The history of Optical Character Recognition or OCR technology can be traced back to 1914 when the machine to read printed characters to produce telegraphic code was invented. With the evolution of technology, advancements in the concept of a character reader were made. These advancements led to the production of OCR technology as we know it today.
OCR technology refers to software designed to read text written on physical documents or their scanned copies to produce digitally readable text. An OCR system works by producing digital copies of a physical document that contains text and then individually converting each character and using them together for data processing.
Types of OCR based on the content being scanned:
Today’s OCR technology can be divided into four types based on the type of content the system can recognize. These different types of OCR solutions include:
OCR (Optical Character Recognition)
Optical Character Recognition refers to using technology for reading text with the process involving translation of each character separately and then putting them together to complete the text recognition process. This is comparatively simpler than others and works best with typewritten content.
OWR (Optical word recognition)
Optical word recognition for OCR technology works by interpreting one word simultaneously. This only works for typed content.
ICR (Intelligent character recognition)
Intelligence in Intelligent Character Recognition refers to the ability of the software to understand handwritten content.

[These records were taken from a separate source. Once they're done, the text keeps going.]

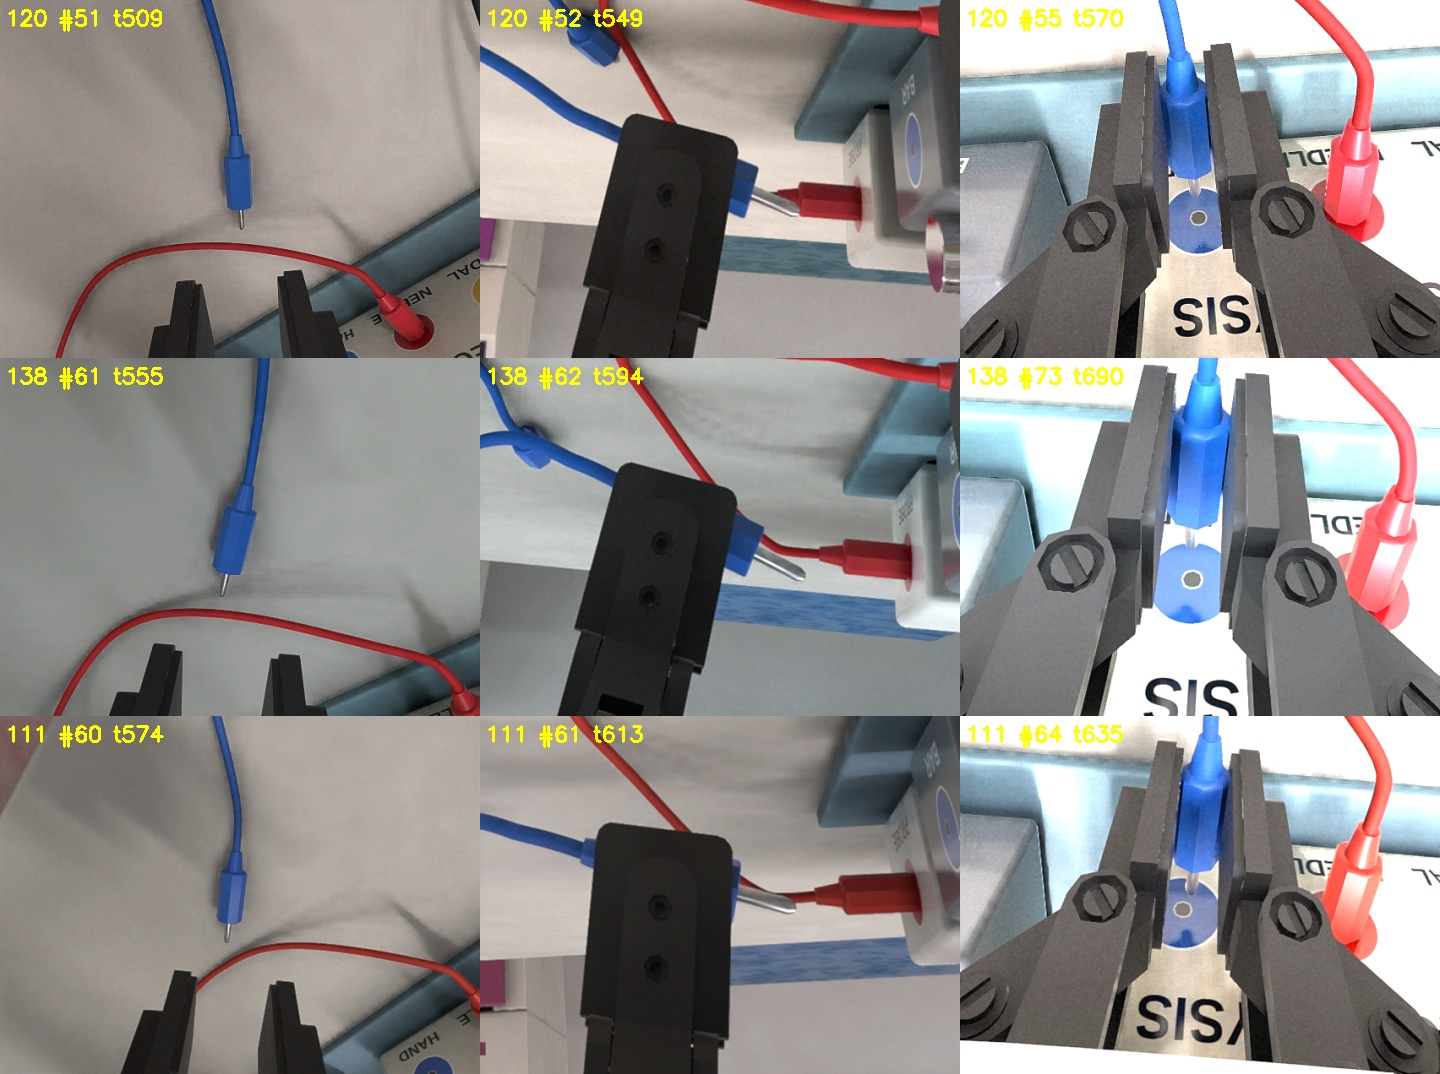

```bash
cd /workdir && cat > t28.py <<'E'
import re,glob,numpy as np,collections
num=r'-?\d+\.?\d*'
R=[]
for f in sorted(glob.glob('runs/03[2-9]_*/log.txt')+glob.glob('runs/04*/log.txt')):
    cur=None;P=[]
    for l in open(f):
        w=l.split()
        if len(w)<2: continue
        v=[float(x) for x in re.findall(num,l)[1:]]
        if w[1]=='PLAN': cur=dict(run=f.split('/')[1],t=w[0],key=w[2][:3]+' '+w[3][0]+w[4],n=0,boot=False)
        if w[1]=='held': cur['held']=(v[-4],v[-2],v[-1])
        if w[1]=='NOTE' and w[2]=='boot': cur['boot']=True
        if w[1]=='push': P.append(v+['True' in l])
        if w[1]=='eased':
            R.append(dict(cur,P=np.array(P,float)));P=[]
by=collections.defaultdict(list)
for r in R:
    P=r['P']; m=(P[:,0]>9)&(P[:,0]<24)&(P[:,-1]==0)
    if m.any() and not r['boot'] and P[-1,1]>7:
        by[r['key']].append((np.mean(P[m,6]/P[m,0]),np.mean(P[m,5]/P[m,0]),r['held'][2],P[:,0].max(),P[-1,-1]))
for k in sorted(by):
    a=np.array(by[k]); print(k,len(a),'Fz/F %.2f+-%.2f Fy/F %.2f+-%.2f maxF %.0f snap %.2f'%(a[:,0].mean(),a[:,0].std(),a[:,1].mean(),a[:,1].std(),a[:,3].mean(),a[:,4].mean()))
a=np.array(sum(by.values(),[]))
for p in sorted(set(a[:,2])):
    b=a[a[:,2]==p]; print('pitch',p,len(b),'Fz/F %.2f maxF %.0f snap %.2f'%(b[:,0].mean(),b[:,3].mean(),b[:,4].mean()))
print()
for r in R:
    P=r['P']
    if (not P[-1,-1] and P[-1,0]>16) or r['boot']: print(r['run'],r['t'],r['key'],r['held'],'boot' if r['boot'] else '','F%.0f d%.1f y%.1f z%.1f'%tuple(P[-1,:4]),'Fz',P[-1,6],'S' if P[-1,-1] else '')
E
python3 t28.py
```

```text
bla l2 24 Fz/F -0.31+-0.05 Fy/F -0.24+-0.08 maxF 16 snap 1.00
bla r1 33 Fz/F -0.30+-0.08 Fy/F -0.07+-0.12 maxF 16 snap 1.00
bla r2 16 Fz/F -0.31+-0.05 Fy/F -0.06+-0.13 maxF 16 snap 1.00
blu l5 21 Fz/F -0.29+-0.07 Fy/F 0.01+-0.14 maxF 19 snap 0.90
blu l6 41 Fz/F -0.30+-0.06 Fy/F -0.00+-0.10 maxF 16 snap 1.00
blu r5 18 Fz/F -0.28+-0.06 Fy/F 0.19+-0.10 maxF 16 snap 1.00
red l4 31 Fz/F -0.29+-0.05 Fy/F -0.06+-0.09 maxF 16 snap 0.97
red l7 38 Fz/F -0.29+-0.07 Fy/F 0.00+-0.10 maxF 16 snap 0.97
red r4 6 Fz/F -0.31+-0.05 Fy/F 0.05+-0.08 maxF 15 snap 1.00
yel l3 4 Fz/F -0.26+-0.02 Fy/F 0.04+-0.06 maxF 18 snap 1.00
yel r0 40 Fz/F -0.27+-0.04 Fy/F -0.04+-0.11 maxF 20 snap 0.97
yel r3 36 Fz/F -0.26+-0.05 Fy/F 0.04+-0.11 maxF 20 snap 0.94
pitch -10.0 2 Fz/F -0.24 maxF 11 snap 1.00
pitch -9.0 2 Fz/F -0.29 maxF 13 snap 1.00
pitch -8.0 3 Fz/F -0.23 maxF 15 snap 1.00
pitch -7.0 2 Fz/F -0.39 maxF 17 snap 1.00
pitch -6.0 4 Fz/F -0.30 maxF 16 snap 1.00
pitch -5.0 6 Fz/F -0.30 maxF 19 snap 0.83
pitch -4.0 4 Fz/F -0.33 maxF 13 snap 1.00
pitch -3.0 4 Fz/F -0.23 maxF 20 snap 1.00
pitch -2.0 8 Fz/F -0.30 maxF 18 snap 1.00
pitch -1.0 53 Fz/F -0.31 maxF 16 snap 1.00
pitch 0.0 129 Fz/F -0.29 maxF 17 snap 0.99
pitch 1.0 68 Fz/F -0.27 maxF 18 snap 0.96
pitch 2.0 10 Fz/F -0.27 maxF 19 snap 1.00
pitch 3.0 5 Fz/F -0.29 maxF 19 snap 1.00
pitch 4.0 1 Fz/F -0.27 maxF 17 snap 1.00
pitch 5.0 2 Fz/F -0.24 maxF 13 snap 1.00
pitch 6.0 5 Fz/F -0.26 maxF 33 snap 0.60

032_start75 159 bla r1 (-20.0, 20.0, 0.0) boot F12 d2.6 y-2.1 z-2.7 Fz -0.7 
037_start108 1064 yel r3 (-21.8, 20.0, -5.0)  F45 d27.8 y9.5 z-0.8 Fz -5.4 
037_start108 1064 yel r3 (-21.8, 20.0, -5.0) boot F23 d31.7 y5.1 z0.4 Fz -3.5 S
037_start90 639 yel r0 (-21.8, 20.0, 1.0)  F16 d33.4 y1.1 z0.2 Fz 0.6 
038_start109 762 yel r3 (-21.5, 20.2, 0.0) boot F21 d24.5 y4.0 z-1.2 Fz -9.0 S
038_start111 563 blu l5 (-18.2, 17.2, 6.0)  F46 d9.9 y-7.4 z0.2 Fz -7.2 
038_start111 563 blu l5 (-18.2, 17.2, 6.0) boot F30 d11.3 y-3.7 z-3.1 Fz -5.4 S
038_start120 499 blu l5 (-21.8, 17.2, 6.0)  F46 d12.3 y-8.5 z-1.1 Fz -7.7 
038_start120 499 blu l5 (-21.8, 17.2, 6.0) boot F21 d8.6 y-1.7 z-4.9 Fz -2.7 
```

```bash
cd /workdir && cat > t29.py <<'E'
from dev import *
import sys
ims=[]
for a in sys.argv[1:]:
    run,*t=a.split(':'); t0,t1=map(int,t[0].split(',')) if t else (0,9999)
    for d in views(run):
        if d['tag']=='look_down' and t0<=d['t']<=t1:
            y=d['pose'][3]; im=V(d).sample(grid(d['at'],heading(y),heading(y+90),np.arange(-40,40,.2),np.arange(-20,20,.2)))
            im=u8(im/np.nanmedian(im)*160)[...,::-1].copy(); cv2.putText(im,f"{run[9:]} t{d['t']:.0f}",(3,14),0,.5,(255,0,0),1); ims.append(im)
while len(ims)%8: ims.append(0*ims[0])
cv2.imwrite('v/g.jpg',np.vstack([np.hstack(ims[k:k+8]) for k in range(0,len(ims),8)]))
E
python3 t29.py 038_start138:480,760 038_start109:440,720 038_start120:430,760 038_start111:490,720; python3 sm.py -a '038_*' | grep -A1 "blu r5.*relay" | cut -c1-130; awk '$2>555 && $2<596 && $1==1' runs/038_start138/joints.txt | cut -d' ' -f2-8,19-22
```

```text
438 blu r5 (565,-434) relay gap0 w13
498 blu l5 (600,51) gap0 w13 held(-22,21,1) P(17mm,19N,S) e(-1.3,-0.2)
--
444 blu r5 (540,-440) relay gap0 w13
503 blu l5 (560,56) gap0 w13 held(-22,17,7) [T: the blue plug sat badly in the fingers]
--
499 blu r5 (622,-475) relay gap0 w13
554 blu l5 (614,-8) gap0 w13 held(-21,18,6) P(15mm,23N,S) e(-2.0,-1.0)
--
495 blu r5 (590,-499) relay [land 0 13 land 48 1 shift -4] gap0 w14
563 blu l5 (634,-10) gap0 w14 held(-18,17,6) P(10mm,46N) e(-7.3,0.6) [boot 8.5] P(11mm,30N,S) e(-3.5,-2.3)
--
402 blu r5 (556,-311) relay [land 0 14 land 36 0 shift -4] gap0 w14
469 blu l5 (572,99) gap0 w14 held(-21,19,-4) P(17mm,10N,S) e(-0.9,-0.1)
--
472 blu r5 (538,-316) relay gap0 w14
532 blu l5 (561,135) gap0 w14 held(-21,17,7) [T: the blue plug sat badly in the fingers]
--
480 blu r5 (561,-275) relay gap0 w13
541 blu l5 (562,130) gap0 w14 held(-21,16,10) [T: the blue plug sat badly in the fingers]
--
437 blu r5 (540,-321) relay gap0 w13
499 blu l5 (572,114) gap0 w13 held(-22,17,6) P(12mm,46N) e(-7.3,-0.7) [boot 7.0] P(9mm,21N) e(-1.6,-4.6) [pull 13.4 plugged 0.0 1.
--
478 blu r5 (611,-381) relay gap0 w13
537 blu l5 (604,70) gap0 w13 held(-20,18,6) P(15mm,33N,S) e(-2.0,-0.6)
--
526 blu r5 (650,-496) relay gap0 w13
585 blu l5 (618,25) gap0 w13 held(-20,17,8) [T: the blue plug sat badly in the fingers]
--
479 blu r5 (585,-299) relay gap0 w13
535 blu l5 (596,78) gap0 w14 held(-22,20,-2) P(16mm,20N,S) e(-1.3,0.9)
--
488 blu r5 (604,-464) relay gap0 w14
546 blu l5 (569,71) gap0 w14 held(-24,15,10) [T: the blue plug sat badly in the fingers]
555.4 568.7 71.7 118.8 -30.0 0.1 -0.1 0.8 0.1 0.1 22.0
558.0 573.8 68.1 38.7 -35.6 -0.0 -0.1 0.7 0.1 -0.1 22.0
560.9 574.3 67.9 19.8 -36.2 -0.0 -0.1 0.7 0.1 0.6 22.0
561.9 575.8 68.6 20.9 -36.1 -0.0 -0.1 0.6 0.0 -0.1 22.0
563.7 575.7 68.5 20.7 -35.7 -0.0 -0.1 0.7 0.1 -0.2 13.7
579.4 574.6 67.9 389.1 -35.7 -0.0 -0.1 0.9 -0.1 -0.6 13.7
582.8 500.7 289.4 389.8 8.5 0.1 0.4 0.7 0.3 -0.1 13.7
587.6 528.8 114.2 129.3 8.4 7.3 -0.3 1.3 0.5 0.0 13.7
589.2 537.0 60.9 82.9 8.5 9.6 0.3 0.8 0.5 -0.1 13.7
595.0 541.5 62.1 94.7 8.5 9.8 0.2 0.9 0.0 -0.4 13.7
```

This type of OCR solution reads handwritten content one character at a time.
IWR (Intelligent word recognition)
Intelligent Word Recognition targets words separated by spaces in handwritten format. IWR technology is specifically useful for reading cursive handwriting.
Processes that makeup utilizing OCR technology for text recognition
OCR technology uses a series of steps during its processing, from imaging of the text to the production of the results.
OCR Technology – Pre-processing
The initial preparatory phase of the OCR check process ensures that the image containing the text can be read. This includes adjusting the proportions of the text, improving clarity, and isolating the characters or words.
During the pre-processing of the images, they are de-skewed by adjusting rotations and perspectives, the image’s contrast is adjusted for better readability, any positive or negative spots present are removed, and the characters/words are adjusted to scale if needed.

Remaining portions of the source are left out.